As marketers, we preach on getting inside the mind of our consumer. We praise demographics and psychographics, and find value in knowing that our consumers are of a certain marital status, household income, or age range. We love knowing if they are brand loyalists or brand skeptics. But knowing our consumers – really knowing them – seems to be undervalued in today’s market place.
With more choices than ever, marketers are struggling to find that unique offering for their brands or products. What will make that consumer buy? What feature can we showcase? Maybe, just maybe, those features that we as marketers see as valuable aren’t features that make the consumer tick. It is our job to find those small nuggets of information to give us the edge.

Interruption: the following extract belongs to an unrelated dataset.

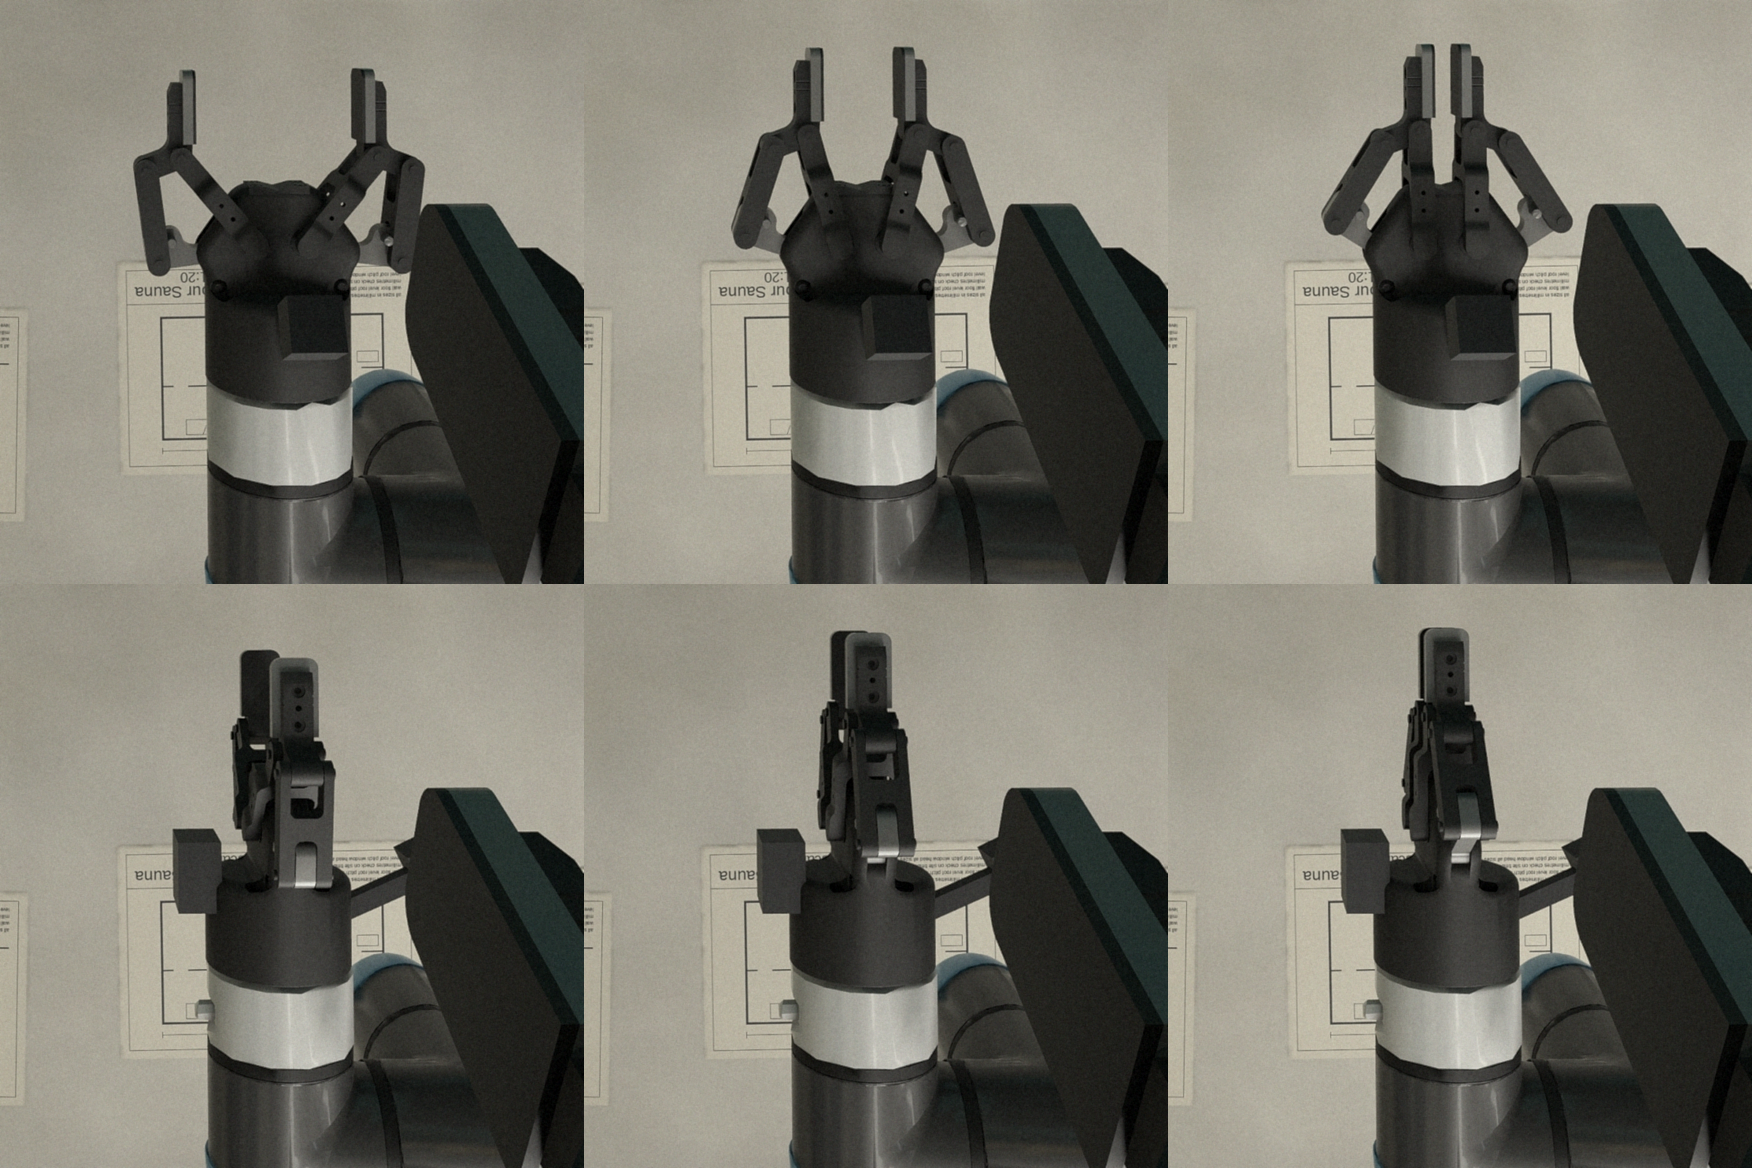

Don’t just know that your customer shops at the grocery store only 2 miles from their house. Know that they always go straight to aisle 2 to pick up milk, order the same cut of meat every Tuesday from Joe the butcher, and use paper instead of plastic bags. Who is to say that a tiny piece of knowledge like this won’t help your product strike a chord or get noticed faster.
Go one step further than just taking the factory tour. Take it to a level higher than gathering a focus group or sending out a survey. Get real. Get in the face of the consumer. Become one of them. Talk to them on a personal level. Wouldn’t it be something if all companies required their marketing department heads to spend a few days with their target consumer? It is easy to say that we know what someone wants, but another thing to actually see it in action.
There is invaluable knowledge in knowing the small things, the details. It is there that you’ll find a connection to the heart inside your consumer. Maybe its changing the color of your packaging from green to blue, or changing the sound of the rain in the background of a commercial.
So I challenge you: know your consumer. Move in for a day, take ’em to dinner, go shopping with them. If you don’t, your competition just might. And where does that leave you?